Se fosse o contrário, como nos países de língua espanhola, aconteceria o inverso. As raízes masculinas é que se perderiam.

Não se trata de definir quem tem mais ou menos importância nem existe uma solução para o problema. Se fossem mantidos todos os sobrenomes, masculinos e femininos, um livro acabaria sendo pequeno apenas para a grafia de um nome mais os patronímicos originais.

Há algumas desvantagens. Os homens conservarão o nome do pai e o transmitirão aos filhos e filhas. Os filhos carregarão sempre o mesmo sobrenome e estigmas que ele atrair. Assim, se algum deles fizer alguma besteira maior seus descendentes serão marcados para sempre:

– Olha lá! Aquele é um daqueles Dellandréa que votou no Lula em 2002, lembra?

Com as mulheres isto não necessariamente acontece, pois podem adotar os apelidos do marido ou permanecer com os seus, originais, mesmo casando.

Mas o sistema pode gerar distorções graves. Examine, por favor, seus quatro costados, isto é, a origem de seus avós paternos e maternos.

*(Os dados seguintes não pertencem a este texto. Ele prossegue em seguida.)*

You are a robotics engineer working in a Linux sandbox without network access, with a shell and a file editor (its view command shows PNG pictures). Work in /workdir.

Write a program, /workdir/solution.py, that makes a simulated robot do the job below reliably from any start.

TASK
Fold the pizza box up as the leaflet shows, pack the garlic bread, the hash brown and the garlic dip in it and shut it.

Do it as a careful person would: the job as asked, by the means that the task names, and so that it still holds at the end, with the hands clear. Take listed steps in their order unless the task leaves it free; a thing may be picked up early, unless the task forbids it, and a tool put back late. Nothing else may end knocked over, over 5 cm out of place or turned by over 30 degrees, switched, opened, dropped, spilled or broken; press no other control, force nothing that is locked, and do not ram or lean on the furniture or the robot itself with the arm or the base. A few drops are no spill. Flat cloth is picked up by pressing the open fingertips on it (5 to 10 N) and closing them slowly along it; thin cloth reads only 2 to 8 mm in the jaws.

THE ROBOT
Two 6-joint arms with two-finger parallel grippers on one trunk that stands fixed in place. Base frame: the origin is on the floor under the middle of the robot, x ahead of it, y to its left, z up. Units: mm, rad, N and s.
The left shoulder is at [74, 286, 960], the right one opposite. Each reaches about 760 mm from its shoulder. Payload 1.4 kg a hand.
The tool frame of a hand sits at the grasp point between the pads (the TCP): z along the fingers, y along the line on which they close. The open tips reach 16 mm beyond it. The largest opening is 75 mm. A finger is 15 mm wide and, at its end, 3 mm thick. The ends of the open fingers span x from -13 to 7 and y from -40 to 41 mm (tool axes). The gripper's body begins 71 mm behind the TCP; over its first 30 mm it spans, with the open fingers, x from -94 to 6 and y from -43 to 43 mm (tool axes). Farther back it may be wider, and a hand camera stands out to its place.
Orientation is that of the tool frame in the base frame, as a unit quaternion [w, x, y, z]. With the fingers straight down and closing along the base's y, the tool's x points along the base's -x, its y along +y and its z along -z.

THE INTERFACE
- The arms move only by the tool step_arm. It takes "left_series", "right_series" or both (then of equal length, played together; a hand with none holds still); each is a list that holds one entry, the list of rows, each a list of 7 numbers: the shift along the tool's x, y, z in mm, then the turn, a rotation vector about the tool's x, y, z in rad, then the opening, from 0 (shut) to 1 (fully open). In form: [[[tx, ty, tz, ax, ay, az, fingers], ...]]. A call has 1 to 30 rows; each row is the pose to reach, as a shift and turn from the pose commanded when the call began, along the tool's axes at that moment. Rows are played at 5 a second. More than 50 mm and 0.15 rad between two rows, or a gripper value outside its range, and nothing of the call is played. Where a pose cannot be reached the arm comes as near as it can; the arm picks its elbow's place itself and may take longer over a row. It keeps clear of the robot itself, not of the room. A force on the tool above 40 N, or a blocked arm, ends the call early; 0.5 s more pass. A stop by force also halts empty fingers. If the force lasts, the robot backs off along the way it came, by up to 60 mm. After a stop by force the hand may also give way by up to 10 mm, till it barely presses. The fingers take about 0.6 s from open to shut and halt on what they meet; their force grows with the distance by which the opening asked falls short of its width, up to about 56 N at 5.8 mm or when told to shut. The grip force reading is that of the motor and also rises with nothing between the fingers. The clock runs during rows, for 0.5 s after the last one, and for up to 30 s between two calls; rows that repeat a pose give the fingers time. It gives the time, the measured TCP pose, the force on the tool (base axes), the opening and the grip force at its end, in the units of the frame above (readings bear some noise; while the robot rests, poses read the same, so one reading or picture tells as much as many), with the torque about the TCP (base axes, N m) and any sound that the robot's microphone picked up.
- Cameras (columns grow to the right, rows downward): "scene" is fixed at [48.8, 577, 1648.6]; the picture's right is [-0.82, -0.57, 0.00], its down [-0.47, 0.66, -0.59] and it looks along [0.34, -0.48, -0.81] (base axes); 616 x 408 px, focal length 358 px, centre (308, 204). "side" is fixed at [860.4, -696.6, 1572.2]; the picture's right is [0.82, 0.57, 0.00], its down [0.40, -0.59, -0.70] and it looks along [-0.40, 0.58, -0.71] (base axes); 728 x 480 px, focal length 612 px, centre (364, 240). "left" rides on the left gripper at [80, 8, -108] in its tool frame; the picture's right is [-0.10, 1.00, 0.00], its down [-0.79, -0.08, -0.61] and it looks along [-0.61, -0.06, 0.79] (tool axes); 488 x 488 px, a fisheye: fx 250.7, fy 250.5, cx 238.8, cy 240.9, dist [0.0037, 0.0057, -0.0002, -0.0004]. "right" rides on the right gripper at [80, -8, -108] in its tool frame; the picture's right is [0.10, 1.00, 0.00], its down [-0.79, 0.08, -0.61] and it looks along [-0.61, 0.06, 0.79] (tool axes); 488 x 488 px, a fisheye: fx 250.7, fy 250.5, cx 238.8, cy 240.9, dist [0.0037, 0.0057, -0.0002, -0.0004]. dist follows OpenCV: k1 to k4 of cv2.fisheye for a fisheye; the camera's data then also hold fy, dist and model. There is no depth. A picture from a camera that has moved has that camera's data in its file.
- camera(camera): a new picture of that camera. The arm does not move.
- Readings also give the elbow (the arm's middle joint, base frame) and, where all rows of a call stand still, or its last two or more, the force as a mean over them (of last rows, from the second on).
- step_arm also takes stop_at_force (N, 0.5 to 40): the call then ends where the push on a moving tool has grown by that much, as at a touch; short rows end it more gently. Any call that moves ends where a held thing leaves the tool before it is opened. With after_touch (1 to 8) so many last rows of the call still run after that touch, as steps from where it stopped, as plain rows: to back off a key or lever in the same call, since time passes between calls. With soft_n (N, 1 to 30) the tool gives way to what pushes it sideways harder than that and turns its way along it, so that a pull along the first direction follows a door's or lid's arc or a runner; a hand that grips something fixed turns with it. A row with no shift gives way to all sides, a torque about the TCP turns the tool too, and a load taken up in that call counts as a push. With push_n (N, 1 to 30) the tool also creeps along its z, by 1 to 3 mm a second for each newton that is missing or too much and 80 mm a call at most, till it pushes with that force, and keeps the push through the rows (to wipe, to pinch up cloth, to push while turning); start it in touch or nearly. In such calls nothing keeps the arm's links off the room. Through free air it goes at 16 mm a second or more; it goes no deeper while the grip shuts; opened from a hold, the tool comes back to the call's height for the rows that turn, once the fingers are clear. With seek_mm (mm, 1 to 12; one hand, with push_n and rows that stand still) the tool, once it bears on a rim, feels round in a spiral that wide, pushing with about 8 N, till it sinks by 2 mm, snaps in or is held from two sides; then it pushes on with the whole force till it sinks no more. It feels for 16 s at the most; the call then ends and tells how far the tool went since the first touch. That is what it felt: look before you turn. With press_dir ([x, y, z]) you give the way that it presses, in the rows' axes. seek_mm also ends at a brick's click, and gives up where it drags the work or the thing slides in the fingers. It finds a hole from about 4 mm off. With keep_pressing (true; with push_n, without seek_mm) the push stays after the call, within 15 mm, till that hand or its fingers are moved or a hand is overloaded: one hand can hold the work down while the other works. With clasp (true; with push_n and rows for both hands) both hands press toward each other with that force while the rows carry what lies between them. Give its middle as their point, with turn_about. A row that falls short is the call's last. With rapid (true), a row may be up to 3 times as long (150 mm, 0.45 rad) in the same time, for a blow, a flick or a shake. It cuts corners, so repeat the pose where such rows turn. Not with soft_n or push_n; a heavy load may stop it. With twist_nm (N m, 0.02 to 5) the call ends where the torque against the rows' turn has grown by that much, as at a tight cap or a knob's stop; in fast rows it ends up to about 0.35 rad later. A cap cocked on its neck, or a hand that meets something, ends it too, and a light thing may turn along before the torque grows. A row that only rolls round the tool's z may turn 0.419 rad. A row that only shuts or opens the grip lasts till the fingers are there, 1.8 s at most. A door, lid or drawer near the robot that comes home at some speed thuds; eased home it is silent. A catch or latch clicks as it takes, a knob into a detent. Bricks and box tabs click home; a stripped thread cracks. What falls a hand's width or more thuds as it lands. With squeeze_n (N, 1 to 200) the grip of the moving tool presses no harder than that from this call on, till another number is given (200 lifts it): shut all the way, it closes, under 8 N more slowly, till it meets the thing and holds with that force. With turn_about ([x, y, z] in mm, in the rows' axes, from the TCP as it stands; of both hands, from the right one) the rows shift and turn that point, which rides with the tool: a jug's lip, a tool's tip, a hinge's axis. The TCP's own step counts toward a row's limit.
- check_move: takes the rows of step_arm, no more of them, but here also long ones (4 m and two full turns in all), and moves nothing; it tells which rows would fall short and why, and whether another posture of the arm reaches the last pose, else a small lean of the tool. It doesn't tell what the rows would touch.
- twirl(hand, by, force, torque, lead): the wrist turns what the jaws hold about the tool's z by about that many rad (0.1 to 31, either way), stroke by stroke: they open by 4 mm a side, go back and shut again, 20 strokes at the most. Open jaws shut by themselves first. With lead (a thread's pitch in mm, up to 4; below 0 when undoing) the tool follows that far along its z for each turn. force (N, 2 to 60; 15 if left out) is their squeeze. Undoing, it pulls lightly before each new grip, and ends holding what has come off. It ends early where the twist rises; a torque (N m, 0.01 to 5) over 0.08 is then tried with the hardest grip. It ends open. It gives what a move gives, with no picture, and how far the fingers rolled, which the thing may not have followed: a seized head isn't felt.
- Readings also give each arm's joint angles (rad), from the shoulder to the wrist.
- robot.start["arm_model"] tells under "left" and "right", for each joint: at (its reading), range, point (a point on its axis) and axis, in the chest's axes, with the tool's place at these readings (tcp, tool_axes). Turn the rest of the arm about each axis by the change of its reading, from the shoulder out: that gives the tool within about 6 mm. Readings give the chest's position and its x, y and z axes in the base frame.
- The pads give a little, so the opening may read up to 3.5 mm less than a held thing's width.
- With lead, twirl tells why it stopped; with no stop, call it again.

Por detrás de um blasfemo e sangüíneo italiano pode se esconder um teimoso e beligerante alemão. E ainda, infiltrado, algum malemolente sangue índio, negro ou português. Ou de outra fonte.

Sou obrigado a falar de mim porque sou o meu melhor – e pior – exemplo e principal referencial. Apesar de me conhecer muito pouco, ainda sou a pessoa do mundo a quem mais conheço. Sou a única com quem convivo desde que nasci.

Meus avós maternos são de origem alemã: Althoff e Schweitzer, de Alfredo Wagner (no tempo deles se chamava Barracão). Os paternos são Cordeiro e Dellandréa. Se houvesse uma distribuição eqüitativa da vertente sangüínea nas minhas veias e artérias eu seria 50% alemão, 25% brasileiro (pêlo duro, como se diz aqui) e apenas 25% italiano (trentino, para ser mais exato), que é o sobrenome que carrego.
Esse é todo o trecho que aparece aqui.